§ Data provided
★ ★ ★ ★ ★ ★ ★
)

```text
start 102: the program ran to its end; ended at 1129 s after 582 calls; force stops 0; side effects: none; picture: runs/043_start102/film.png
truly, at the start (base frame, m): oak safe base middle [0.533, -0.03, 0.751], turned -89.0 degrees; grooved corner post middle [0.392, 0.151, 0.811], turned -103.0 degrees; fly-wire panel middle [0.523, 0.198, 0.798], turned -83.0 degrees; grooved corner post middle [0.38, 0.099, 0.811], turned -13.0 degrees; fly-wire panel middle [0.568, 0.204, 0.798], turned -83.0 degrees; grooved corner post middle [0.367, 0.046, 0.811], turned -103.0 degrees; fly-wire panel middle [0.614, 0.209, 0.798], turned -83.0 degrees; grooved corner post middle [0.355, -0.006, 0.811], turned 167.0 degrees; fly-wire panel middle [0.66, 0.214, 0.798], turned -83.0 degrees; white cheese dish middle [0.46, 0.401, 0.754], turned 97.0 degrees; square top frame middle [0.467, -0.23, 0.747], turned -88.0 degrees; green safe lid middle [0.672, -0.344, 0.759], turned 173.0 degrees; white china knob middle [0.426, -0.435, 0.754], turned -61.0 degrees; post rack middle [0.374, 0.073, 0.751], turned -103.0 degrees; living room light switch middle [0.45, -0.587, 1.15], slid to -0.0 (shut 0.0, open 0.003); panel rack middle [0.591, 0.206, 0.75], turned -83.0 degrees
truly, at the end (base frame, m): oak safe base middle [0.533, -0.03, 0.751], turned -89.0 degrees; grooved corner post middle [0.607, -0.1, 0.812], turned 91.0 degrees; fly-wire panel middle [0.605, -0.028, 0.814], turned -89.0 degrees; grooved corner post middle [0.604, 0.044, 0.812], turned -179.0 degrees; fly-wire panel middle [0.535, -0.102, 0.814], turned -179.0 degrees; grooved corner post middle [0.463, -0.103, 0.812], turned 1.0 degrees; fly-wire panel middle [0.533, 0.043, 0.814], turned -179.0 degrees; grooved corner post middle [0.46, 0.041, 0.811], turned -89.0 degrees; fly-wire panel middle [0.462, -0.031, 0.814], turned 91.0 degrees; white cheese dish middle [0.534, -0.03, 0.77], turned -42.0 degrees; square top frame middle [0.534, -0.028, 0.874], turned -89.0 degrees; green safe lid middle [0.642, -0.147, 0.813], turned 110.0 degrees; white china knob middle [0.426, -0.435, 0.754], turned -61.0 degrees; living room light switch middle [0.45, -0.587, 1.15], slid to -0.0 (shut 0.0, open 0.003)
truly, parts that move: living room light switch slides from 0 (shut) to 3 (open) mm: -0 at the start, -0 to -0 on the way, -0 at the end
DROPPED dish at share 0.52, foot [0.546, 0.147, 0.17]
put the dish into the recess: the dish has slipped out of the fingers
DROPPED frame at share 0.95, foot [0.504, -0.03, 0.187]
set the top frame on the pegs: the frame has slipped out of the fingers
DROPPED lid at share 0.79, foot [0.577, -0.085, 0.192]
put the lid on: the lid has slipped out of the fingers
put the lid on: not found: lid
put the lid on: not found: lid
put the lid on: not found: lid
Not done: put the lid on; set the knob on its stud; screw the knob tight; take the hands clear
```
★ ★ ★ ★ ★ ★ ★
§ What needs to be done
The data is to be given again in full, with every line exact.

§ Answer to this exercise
)

```text
start 102: the program ran to its end; ended at 1129 s after 582 calls; force stops 0; side effects: none; picture: runs/043_start102/film.png
truly, at the start (base frame, m): oak safe base middle [0.533, -0.03, 0.751], turned -89.0 degrees; grooved corner post middle [0.392, 0.151, 0.811], turned -103.0 degrees; fly-wire panel middle [0.523, 0.198, 0.798], turned -83.0 degrees; grooved corner post middle [0.38, 0.099, 0.811], turned -13.0 degrees; fly-wire panel middle [0.568, 0.204, 0.798], turned -83.0 degrees; grooved corner post middle [0.367, 0.046, 0.811], turned -103.0 degrees; fly-wire panel middle [0.614, 0.209, 0.798], turned -83.0 degrees; grooved corner post middle [0.355, -0.006, 0.811], turned 167.0 degrees; fly-wire panel middle [0.66, 0.214, 0.798], turned -83.0 degrees; white cheese dish middle [0.46, 0.401, 0.754], turned 97.0 degrees; square top frame middle [0.467, -0.23, 0.747], turned -88.0 degrees; green safe lid middle [0.672, -0.344, 0.759], turned 173.0 degrees; white china knob middle [0.426, -0.435, 0.754], turned -61.0 degrees; post rack middle [0.374, 0.073, 0.751], turned -103.0 degrees; living room light switch middle [0.45, -0.587, 1.15], slid to -0.0 (shut 0.0, open 0.003); panel rack middle [0.591, 0.206, 0.75], turned -83.0 degrees
truly, at the end (base frame, m): oak safe base middle [0.533, -0.03, 0.751], turned -89.0 degrees; grooved corner post middle [0.607, -0.1, 0.812], turned 91.0 degrees; fly-wire panel middle [0.605, -0.028, 0.814], turned -89.0 degrees; grooved corner post middle [0.604, 0.044, 0.812], turned -179.0 degrees; fly-wire panel middle [0.535, -0.102, 0.814], turned -179.0 degrees; grooved corner post middle [0.463, -0.103, 0.812], turned 1.0 degrees; fly-wire panel middle [0.533, 0.043, 0.814], turned -179.0 degrees; grooved corner post middle [0.46, 0.041, 0.811], turned -89.0 degrees; fly-wire panel middle [0.462, -0.031, 0.814], turned 91.0 degrees; white cheese dish middle [0.534, -0.03, 0.77], turned -42.0 degrees; square top frame middle [0.534, -0.028, 0.874], turned -89.0 degrees; green safe lid middle [0.642, -0.147, 0.813], turned 110.0 degrees; white china knob middle [0.426, -0.435, 0.754], turned -61.0 degrees; living room light switch middle [0.45, -0.587, 1.15], slid to -0.0 (shut 0.0, open 0.003)
truly, parts that move: living room light switch slides from 0 (shut) to 3 (open) mm: -0 at the start, -0 to -0 on the way, -0 at the end
DROPPED dish at share 0.52, foot [0.546, 0.147, 0.17]
put the dish into the recess: the dish has slipped out of the fingers
DROPPED frame at share 0.95, foot [0.504, -0.03, 0.187]
set the top frame on the pegs: the frame has slipped out of the fingers
DROPPED lid at share 0.79, foot [0.577, -0.085, 0.192]
put the lid on: the lid has slipped out of the fingers
put the lid on: not found: lid
put the lid on: not found: lid
put the lid on: not found: lid
Not done: put the lid on; set the knob on its stud; screw the knob tight; take the hands clear
```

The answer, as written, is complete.